Что же касается до возможности нам видеться, то вот мои соображения по поводу этого вопроса: в академии я не останусь — это положительно, — потому что быть хоть и невольным участником в процессе погружения ее в болото не имею ни малейшей охоты; с другой стороны, в одной Одессе нет физиолога, стало быть… Я вполне сознаю, что шансов на это очень мало, так как министр народного просвещения меня недолюбливает, но ведь я и не придаю этой мысли ничего иного, как значение проекта, мечты.
Дело мое с академией, вероятно, покончится в августе будущего года, поэтому действовать теперь и даже говорить об этом было бы преждевременно. Для меня было бы, однако, очень важно рекогносцировать тамошнюю местность, поэтому-то я и сообщаю Вам мои мечты, как другу, заинтересованному в деле, и лицу, от которого должен пойти почин его. А как я буду рад выйти, наконец, из сотоварищества с такими лицами, как Неrr Забелин и К°! И теперь мне до такой степени тошно встречаться с ними, что я не хожу более на конференции, тем более, что часто приходилось бы подписывать свое имя под очень некрасивыми решениями.
Нужно ли говорить, что Ваше письмо было для меня действительно отрадой при моем теперешнем душевном мраке! Поверьте честному слову, что оно осветило и ободрило меня; особенно радовался я Вашему решению не идти теперь ни на какие соглашения с нашей достохвальной академией. Признаюсь откровенно, этот вопрос страшно лежал у меня на душе: с одной стороны, думаю, вопрос этот важен для человека, потому что без денег он сядет на мель, а с другой — идти к тем же самым господам с новым предложением было бы просто омерзительно…
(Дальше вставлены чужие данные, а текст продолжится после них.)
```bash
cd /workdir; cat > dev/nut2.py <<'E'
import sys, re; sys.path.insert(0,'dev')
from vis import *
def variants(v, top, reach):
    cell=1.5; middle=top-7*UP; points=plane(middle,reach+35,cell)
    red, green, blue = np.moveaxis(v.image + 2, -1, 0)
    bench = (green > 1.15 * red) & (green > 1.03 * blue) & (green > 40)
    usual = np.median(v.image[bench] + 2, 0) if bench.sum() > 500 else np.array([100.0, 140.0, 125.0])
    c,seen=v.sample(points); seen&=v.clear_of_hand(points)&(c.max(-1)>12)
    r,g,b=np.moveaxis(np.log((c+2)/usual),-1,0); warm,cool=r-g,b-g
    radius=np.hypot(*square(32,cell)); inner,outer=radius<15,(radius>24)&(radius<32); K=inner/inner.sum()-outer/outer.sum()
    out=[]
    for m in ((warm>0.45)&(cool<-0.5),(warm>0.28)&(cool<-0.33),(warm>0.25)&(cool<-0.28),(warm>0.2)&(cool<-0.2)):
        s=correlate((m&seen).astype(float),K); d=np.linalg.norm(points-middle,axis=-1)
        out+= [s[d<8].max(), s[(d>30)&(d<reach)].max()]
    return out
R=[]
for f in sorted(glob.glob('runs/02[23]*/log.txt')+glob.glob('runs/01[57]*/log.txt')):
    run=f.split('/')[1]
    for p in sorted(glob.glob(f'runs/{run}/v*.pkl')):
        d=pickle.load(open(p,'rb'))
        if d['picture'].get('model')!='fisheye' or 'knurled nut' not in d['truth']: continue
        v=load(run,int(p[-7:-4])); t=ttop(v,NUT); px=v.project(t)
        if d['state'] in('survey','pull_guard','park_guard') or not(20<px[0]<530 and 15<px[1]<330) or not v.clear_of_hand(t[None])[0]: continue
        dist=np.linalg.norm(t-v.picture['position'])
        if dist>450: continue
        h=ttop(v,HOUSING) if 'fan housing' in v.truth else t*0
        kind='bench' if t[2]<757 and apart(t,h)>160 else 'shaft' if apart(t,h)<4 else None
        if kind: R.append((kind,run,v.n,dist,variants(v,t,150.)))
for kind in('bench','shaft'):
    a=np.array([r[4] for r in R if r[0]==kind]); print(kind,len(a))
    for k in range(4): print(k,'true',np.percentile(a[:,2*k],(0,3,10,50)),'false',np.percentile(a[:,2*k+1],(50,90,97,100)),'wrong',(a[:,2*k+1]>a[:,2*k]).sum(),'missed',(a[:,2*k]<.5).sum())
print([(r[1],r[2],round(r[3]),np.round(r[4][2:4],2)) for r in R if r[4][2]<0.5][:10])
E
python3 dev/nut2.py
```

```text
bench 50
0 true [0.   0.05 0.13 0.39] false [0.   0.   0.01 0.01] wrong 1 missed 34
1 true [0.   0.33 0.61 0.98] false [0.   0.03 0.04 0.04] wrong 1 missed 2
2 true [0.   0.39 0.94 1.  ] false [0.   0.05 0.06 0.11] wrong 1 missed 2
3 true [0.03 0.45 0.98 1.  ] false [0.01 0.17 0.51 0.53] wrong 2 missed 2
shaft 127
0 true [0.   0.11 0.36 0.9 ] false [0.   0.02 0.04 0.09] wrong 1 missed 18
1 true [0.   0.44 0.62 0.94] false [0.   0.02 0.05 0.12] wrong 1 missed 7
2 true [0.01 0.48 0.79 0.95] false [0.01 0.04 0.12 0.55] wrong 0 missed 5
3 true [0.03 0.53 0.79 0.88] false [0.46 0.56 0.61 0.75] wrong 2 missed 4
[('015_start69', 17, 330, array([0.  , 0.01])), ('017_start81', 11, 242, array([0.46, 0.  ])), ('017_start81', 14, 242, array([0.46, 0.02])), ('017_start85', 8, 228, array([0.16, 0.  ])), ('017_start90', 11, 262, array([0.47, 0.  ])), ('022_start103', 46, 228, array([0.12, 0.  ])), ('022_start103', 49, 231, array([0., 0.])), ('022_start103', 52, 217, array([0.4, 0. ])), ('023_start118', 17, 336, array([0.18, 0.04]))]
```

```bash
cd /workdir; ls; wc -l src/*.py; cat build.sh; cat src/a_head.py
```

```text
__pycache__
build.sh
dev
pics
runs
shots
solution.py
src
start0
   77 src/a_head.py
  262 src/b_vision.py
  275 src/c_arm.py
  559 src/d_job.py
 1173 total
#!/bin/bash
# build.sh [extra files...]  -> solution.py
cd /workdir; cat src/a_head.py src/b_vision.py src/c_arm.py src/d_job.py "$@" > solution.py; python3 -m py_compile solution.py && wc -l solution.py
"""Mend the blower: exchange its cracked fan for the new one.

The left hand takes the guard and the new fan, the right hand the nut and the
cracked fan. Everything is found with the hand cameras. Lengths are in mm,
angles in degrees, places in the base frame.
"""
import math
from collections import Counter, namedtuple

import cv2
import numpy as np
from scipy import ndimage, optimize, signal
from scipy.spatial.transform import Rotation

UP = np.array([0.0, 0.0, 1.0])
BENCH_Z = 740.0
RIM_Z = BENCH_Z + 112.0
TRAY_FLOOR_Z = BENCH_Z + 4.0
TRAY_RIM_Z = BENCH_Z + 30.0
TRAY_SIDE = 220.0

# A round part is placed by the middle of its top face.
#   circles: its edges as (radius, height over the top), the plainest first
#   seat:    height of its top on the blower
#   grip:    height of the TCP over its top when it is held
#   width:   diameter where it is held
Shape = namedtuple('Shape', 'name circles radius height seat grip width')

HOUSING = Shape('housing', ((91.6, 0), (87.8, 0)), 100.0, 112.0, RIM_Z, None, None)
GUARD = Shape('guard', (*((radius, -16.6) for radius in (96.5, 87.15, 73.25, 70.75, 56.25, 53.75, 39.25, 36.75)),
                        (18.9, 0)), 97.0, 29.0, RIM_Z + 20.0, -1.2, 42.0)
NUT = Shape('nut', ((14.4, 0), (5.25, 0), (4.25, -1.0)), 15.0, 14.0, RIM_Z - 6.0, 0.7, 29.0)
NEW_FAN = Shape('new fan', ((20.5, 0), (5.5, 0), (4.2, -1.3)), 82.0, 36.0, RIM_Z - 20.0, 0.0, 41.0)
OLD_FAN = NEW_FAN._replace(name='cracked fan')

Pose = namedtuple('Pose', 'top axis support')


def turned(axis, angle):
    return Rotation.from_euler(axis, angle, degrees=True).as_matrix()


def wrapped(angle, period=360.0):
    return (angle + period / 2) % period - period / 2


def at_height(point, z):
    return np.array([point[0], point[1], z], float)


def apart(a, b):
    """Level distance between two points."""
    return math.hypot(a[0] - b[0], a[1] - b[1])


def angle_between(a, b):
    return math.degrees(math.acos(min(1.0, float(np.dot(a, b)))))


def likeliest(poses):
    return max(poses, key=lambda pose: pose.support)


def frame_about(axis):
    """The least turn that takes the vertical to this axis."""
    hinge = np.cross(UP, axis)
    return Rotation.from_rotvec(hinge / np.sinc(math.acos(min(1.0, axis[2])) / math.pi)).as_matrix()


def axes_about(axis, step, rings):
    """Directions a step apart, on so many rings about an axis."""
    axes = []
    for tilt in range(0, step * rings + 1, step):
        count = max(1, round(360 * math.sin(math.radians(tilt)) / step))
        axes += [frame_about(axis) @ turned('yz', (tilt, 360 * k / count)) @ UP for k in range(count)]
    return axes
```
До свидания, мой милый, добрый, хороший Илья Ильич, желаю Вам всякого благополучия и прошу не забывать самым искренним образом преданного Вам, любящего Вас и уважающего И. Сеченова. Вашей жене низко кланяюсь».
После провала Мечникова конференцией профессоров Сеченов окончательно решил уйти из Медико-хирургической академии.
Из Виллафранка Мечников часто писал Александру Ковалевскому. В одном из писем он сообщал об улучшении здоровья Людмилы Васильевны:
«Жене моей лучше, но все же она, я думаю, еще не скоро сможет зимовать в России, даже в Одессе».
Но Людмиле Васильевне скоро стало хуже, и Ковалевский получил грустное письмо:
«Усилившаяся болезнь жены (кровохарканье и проч.) заставила нас совершенно неожиданно уехать отсюда в Швейцарию. Доктор объявил, что ей нельзя переносить здешний летний сухой и жаркий воздух. У нас все уложено, в час мы уезжаем. Долго ли пробудем в Швейцарии — это будет зависеть главным образом от состояния моей жены».